Очень плохие игрушки. Том 1 (СИ) - Страница 9
Только сейчас до меня дошло, насколько безнадежным было положение девочки, призвавшей меня в этот странный мир. Ну и родственнички! Да они сами сбросили эту чертову люстру! А белобрысая, очевидно, подтасовывает результаты теста, воздействуя на отражение своей странной магией. Вот уж действительно — «зеркало дураков».
Элиза, к моему удивлению, отреагировала очень спокойно. Она внимательно наблюдала за своей семейкой, поджав губы, но совершенно не пыталась оправдаться или обвинить Клару в магическом мошенничестве. Видимо, она сталкивается с таким отношением уже не в первый раз, и понимает, что нет никакого смысла с ними спорить.
— Нет, что-то не сходится, — вдруг вмешалась рыжеволосая женщина. — Я заглядывала к ней вчера — поздно вечером. Девочка уже спала. Ну не во сне же она это сделала!
— А что, это тоже вариант, — оживился мужчина. — Мы же прекрасно знаем, что у нее…
— Да погоди ты, Альбрехт, — перебила его женщина. — Марта, кто-нибудь из фамильяров выходил из комнаты, после того как я ушла?

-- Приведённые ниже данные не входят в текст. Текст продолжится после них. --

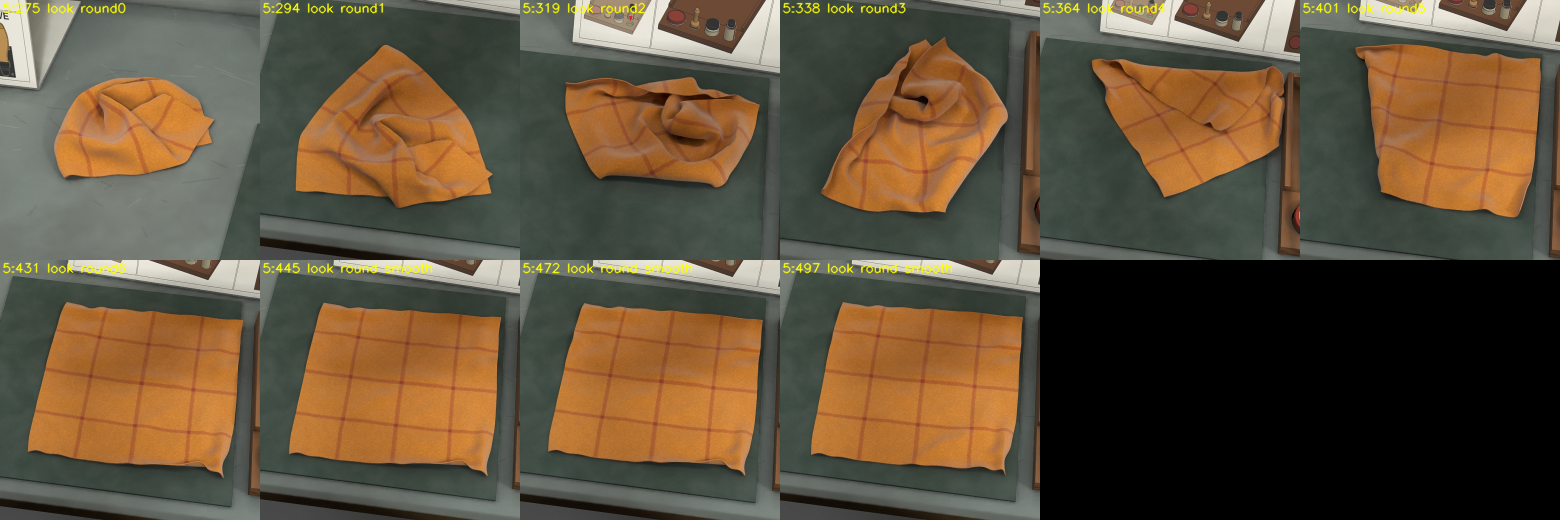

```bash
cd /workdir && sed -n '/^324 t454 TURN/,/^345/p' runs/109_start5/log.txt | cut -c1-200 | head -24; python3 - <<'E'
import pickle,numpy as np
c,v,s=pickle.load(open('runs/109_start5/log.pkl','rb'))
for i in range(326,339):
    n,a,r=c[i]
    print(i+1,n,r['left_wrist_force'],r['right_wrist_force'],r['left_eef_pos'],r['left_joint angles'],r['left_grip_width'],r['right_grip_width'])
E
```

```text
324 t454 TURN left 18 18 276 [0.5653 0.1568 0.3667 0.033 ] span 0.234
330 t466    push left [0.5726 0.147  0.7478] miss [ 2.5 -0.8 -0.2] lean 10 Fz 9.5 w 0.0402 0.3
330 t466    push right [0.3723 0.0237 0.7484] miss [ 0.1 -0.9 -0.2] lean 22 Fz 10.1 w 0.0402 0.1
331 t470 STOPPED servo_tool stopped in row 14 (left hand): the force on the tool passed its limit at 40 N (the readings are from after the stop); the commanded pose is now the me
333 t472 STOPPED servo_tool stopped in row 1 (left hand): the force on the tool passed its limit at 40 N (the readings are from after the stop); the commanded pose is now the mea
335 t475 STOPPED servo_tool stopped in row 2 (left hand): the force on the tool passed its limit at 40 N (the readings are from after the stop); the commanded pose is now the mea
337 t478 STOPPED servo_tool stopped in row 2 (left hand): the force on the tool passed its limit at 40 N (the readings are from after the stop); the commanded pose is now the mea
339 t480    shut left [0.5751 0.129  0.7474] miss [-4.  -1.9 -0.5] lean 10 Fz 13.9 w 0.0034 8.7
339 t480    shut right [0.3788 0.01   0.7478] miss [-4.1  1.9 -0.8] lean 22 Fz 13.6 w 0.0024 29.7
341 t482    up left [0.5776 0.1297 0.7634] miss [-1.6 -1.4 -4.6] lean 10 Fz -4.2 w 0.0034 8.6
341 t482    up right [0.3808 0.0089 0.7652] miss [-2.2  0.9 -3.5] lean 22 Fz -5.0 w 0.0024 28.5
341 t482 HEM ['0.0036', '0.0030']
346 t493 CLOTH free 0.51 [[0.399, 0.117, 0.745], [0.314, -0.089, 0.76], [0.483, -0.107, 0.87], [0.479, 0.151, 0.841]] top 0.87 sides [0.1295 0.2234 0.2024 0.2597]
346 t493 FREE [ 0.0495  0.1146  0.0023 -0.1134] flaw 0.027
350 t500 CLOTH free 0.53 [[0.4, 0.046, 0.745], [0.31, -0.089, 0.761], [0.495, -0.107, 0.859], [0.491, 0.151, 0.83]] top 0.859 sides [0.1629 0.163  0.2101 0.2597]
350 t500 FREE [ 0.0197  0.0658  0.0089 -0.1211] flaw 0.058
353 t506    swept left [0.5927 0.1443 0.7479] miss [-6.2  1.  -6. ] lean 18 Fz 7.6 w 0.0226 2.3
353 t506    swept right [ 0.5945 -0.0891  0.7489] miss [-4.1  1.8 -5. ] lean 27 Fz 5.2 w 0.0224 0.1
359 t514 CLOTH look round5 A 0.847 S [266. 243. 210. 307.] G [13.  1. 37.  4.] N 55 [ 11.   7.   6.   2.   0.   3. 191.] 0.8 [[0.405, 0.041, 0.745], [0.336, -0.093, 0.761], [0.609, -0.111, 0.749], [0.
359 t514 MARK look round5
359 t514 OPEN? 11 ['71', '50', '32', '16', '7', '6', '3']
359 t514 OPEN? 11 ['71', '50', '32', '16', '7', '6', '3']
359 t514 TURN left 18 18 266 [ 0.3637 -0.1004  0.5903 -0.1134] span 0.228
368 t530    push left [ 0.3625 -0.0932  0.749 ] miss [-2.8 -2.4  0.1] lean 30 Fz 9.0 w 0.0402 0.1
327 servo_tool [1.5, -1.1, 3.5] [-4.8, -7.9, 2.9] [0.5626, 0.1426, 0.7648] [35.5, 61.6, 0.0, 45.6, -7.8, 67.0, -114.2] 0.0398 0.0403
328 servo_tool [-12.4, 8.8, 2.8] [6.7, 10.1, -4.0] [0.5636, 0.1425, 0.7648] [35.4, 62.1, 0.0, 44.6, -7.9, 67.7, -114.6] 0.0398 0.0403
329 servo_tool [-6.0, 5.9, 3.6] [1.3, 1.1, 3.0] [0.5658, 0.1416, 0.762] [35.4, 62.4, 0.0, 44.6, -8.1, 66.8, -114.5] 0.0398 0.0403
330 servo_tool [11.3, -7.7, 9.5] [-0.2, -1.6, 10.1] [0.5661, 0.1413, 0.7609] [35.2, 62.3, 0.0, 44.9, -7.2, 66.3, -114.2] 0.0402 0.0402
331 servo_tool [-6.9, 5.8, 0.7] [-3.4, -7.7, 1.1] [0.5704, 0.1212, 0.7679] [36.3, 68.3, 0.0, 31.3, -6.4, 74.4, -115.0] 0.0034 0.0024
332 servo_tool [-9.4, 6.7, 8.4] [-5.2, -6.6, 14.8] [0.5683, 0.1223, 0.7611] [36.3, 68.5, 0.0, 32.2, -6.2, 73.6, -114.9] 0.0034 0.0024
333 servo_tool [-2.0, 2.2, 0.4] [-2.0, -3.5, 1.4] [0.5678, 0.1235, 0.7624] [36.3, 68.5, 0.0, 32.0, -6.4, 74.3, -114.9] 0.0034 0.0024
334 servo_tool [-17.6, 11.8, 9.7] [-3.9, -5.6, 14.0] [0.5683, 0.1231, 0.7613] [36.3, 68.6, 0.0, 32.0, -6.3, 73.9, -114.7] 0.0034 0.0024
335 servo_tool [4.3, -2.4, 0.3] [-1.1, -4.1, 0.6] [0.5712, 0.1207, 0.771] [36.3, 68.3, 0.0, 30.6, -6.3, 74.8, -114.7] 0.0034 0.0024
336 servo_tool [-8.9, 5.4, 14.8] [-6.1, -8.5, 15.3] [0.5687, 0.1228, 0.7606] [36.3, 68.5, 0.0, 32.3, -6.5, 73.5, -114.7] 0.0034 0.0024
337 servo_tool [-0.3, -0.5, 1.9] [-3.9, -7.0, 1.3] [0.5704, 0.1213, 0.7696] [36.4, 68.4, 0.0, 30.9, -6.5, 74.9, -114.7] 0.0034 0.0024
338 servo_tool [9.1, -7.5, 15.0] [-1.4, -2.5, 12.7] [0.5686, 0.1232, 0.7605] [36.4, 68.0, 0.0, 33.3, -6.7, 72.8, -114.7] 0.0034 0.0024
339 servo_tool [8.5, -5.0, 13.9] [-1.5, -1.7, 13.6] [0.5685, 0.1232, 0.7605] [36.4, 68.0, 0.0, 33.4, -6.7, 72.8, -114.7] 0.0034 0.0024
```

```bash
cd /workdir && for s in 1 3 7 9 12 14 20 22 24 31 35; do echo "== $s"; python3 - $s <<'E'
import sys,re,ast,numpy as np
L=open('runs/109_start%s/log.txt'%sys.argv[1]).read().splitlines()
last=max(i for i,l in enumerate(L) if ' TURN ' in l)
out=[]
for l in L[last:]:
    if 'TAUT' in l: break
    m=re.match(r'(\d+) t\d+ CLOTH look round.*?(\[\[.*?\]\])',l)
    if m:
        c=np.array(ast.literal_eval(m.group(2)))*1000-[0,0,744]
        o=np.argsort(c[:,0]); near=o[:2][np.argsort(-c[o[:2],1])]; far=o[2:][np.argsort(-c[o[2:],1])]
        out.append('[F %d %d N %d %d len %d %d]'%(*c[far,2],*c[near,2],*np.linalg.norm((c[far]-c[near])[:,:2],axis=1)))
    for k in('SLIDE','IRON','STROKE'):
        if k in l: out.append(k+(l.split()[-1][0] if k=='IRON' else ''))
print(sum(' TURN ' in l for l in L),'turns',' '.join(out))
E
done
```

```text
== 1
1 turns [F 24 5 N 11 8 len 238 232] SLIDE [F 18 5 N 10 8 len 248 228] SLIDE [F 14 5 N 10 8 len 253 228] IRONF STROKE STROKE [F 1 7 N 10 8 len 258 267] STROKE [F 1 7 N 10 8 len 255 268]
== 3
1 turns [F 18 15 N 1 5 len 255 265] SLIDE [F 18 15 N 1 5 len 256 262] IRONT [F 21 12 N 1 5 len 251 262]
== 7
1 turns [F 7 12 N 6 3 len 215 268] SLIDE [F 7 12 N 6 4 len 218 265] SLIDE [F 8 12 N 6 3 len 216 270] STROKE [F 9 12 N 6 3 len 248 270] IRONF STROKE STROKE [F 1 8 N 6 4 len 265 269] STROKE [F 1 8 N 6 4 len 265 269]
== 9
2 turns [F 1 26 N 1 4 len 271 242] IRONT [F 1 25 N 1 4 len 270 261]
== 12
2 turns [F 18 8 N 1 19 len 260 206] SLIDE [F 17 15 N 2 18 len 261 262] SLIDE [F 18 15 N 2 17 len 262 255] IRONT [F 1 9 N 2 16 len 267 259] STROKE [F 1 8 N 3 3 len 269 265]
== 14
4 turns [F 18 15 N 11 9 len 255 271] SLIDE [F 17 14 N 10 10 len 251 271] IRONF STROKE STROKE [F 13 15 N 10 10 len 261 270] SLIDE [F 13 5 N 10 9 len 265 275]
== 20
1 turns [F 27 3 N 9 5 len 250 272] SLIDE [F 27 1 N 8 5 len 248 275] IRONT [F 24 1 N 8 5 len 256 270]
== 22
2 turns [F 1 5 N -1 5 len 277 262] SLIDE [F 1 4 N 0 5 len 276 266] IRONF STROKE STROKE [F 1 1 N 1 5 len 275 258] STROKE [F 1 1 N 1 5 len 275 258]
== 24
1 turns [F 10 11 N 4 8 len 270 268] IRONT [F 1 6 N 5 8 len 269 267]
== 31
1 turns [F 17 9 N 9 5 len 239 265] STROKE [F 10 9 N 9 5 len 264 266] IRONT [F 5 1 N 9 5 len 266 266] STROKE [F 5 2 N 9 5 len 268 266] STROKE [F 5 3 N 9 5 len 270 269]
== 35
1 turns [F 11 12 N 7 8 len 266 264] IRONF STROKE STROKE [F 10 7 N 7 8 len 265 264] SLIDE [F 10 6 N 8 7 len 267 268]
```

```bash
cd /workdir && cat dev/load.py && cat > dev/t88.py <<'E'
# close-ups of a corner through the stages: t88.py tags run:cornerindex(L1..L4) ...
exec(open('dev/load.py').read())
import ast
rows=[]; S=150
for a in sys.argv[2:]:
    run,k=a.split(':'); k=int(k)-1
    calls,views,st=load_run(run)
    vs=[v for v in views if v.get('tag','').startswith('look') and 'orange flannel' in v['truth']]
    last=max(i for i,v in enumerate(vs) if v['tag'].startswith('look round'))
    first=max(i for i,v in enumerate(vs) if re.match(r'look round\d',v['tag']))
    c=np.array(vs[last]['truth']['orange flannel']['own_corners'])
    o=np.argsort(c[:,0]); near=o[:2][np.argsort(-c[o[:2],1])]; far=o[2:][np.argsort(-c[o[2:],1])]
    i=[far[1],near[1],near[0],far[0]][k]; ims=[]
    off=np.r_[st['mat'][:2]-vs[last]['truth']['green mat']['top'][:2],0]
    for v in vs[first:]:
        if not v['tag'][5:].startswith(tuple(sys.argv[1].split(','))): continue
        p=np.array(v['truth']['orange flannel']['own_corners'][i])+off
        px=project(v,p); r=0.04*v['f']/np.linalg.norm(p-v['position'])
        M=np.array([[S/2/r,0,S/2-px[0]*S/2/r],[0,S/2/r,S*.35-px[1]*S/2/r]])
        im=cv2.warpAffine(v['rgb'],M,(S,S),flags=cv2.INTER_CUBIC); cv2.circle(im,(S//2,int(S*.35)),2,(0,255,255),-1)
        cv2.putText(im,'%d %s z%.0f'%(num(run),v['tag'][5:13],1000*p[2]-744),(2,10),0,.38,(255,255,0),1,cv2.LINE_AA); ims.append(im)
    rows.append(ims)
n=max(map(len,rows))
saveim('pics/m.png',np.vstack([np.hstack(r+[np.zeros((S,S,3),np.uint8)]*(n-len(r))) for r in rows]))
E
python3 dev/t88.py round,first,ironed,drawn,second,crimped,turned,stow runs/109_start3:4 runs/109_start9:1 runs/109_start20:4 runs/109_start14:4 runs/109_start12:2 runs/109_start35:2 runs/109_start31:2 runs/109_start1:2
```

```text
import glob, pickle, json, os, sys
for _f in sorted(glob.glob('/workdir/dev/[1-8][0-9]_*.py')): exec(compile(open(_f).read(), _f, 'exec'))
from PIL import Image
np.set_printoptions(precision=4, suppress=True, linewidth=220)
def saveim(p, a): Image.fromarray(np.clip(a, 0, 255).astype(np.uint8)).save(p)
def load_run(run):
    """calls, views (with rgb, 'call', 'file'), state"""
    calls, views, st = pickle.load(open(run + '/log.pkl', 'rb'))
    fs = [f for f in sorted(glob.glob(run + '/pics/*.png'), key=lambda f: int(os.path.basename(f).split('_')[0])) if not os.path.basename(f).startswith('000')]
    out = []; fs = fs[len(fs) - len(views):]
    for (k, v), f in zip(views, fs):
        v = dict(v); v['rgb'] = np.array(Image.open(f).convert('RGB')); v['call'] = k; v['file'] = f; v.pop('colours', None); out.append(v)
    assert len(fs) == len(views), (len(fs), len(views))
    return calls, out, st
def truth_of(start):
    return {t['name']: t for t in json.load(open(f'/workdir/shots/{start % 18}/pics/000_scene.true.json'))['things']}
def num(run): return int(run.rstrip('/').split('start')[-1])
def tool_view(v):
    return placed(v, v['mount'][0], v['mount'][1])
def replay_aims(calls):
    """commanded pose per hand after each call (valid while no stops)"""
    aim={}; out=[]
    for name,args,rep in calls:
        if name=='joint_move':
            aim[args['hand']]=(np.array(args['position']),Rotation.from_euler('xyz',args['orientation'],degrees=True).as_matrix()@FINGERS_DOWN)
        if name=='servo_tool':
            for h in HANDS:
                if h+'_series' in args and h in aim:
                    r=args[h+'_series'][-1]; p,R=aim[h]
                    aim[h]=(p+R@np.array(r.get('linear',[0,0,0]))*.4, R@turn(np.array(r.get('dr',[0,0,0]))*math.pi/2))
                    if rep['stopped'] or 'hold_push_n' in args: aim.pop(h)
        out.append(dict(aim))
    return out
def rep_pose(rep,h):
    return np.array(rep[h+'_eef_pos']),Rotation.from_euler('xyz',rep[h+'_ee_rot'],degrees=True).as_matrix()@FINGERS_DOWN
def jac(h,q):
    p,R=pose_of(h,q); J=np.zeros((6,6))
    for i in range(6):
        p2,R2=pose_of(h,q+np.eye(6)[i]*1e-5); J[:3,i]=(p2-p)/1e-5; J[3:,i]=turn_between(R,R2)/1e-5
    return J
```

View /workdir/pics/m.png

— После того, как вы ушли? Нет, — невозмутимо ответила кошка и принялась лениво умываться.
Ого, она что, меня выгораживает? Нет, скорее, девочку. Но это же откровенная ложь! Точнее, замалчивание фактов. К счастью, предательское зеркало на эти слова никак не отреагировало.
— Вот видишь, Грета, это снова происходит, — развел руками Альбрехт. — Нет, я все понимаю, кровь Траумвирк, выдающийся потенциал и все такое. Но как долго это будет продолжаться? Сегодня это просто люстра и часы, а кто пострадает завтра? Дети? Все мы, вместе взятые? Я говорил Вильгельму, что он играет с огнем, соглашаясь на этот брак, и что получилось в итоге?
Так, если я правильно все понимаю, то Альбрехт и Вильгельм и Грета — это родные братья и сестра. Наша Элиза — это дочь Вильгельма, которого, видимо, уже нет в живых. А Грета — ее родная тетя, отсюда внешнее сходство, рыжие волосы и все такое. Блондинка, имени которой мы пока не знаем — это жена Альбрехта из другого клана, кровной связи с Элизой у нее нет. А детишки — это кузены. Расклад более-менее понятен.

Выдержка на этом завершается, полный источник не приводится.